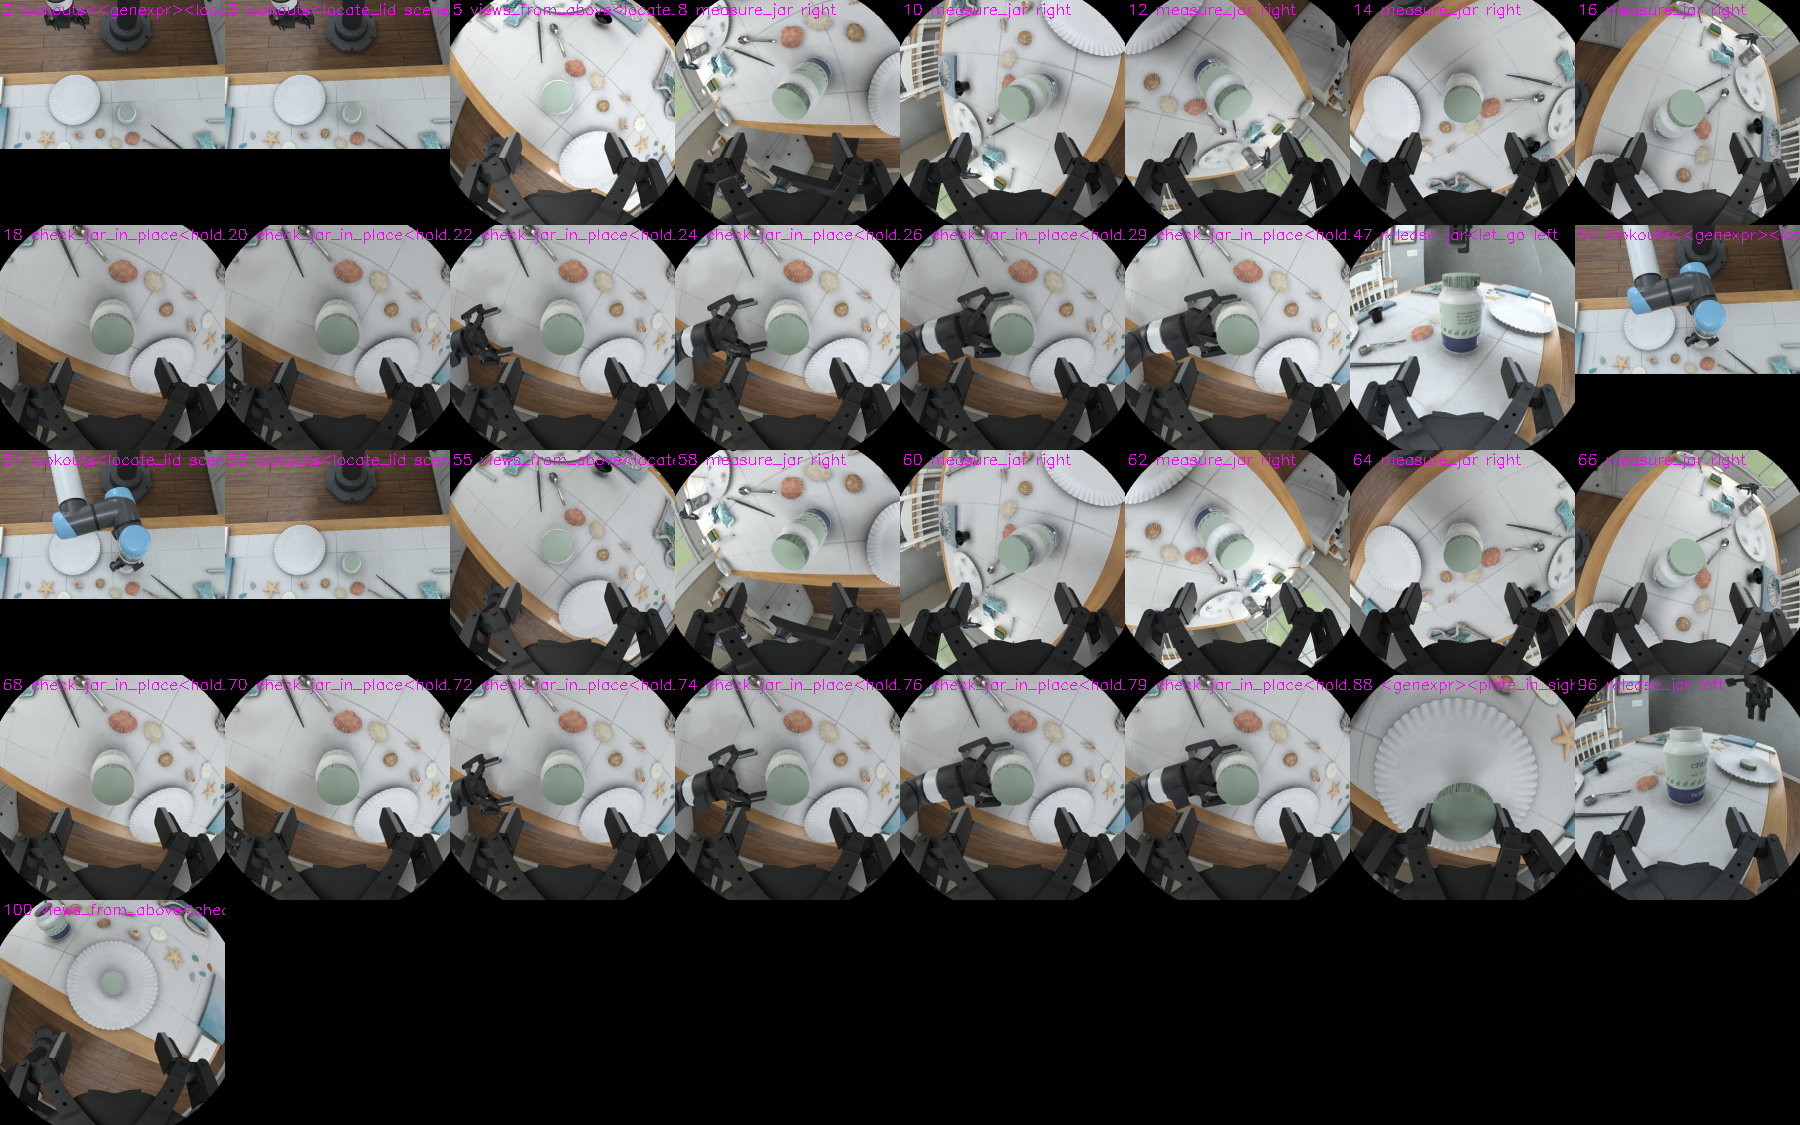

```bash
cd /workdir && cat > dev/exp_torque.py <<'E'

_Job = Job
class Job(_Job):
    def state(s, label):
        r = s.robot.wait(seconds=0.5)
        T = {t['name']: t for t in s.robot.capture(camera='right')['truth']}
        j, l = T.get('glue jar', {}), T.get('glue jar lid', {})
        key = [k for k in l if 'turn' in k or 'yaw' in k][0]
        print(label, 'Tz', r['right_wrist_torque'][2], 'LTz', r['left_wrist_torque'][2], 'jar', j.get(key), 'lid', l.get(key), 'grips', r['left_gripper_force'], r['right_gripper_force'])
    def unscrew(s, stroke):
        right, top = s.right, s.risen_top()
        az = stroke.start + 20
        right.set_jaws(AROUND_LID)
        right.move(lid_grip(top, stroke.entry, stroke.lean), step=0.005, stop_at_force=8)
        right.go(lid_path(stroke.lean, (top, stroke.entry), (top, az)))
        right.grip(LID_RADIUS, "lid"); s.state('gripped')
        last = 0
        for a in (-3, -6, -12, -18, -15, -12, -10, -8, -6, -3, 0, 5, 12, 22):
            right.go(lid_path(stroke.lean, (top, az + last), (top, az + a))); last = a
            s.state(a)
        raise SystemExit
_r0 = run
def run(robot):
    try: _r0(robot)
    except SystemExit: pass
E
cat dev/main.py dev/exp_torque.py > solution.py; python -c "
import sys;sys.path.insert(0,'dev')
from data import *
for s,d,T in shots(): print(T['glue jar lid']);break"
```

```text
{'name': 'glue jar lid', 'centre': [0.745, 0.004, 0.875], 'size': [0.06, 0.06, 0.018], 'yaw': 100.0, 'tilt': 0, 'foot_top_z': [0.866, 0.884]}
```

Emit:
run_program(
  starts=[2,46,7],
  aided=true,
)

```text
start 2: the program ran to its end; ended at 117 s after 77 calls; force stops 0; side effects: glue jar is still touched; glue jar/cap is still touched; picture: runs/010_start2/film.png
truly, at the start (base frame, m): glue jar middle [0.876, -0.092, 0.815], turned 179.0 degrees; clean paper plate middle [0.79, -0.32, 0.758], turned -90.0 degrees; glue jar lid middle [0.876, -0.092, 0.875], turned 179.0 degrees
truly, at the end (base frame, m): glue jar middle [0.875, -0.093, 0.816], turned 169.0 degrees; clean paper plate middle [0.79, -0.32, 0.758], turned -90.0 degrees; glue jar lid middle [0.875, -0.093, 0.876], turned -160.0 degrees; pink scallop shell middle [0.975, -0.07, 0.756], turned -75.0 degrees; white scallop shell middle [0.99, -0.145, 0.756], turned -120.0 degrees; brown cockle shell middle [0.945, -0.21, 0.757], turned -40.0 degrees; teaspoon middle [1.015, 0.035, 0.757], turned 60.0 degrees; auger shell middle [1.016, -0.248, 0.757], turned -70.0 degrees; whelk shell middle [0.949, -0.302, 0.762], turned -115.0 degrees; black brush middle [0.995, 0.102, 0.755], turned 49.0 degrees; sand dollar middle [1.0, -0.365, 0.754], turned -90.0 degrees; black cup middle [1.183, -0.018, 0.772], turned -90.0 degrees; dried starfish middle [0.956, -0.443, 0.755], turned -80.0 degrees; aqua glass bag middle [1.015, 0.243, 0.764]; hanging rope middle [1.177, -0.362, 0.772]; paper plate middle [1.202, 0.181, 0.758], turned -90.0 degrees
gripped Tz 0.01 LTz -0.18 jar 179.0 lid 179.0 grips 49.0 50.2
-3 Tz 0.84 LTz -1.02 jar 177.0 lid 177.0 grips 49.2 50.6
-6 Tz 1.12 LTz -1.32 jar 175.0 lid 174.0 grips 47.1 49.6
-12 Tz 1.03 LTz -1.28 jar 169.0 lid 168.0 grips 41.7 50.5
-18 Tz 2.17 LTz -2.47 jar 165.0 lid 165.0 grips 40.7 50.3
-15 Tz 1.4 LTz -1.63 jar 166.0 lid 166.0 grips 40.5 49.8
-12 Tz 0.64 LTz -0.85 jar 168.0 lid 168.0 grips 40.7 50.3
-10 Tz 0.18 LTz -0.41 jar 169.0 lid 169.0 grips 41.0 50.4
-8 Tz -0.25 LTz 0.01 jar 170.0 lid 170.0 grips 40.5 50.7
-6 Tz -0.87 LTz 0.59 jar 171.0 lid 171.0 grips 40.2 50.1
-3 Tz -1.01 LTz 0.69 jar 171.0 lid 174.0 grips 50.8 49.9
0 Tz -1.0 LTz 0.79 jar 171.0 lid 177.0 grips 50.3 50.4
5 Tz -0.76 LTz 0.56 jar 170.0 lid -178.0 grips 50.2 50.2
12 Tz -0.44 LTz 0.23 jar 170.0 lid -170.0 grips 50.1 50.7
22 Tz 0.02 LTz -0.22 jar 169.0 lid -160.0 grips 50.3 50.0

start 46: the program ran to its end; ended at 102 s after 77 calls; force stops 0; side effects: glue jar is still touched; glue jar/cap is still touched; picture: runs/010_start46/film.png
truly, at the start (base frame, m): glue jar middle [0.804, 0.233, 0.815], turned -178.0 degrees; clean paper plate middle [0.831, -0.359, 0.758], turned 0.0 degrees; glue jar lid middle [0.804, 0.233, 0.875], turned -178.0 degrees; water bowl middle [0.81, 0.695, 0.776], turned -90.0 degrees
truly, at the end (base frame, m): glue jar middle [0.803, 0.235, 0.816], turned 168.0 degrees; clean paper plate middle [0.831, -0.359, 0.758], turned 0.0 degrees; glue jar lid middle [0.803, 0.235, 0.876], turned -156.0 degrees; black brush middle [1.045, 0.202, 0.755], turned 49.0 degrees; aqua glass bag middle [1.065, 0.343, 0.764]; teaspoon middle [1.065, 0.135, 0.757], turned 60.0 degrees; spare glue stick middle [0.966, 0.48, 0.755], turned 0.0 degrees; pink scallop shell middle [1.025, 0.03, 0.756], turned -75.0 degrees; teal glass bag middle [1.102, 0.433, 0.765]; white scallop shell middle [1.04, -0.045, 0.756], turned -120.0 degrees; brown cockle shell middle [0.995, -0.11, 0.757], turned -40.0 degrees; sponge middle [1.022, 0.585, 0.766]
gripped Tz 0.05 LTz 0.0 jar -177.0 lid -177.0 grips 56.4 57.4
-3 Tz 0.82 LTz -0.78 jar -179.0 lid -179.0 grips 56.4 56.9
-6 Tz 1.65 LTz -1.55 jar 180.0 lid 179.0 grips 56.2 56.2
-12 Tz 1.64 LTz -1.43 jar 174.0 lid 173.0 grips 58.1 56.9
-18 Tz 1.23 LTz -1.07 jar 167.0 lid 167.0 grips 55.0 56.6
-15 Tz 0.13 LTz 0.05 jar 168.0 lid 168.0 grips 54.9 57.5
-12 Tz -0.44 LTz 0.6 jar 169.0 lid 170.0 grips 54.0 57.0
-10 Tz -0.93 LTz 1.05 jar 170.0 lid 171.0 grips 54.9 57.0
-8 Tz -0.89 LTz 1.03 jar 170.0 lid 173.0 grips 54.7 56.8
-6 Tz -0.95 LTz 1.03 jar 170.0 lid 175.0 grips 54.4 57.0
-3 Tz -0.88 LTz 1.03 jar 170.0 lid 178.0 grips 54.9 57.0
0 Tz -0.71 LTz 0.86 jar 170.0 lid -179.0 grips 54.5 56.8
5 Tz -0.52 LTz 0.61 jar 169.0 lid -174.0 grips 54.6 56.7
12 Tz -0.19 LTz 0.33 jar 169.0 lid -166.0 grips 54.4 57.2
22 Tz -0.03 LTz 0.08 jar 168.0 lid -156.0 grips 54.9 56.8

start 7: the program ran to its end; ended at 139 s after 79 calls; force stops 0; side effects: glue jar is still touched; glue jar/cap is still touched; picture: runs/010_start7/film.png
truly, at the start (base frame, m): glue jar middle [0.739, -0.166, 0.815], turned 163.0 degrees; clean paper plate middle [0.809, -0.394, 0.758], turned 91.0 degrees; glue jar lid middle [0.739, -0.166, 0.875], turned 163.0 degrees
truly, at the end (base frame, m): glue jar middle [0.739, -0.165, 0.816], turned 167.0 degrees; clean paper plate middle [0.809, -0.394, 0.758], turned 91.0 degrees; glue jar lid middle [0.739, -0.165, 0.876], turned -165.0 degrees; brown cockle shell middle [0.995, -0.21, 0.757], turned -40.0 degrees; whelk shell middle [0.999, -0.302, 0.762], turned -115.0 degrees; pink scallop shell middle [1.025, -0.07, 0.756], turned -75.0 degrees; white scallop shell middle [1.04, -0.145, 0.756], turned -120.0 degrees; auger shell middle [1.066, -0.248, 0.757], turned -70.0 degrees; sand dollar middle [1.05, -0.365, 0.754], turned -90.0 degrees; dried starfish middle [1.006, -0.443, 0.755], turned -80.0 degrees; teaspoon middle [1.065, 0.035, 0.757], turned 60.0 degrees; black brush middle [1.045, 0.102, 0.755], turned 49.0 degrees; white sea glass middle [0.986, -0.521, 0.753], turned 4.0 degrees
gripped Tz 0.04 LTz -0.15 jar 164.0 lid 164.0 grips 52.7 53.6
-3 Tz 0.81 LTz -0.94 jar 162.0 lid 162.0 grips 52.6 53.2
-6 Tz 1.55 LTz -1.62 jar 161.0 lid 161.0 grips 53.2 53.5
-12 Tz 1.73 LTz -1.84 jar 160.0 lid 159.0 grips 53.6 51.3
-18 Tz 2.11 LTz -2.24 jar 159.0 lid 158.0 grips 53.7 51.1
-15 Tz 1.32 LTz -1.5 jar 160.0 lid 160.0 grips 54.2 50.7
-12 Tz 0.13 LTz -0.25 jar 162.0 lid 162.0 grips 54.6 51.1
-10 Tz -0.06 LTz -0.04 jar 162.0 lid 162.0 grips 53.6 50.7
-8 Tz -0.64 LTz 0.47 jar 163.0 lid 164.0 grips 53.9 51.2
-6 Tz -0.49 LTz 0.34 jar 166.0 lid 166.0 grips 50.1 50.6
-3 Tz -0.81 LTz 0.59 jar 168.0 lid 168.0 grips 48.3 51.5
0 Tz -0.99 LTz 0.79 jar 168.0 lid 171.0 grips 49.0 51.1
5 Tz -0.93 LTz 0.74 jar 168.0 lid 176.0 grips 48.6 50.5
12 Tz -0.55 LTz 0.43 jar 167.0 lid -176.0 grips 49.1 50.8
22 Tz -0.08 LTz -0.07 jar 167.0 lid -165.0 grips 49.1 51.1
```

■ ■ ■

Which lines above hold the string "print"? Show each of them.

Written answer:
        print(label, 'Tz', r['right_wrist_torque'][2], 'LTz', r['left_wrist_torque'][2], 'jar', j.get(key), 'lid', l.get(key), 'grips', r['left_gripper_force'], r['right_gripper_force'])
for s,d,T in shots(): print(T['glue jar lid']);break"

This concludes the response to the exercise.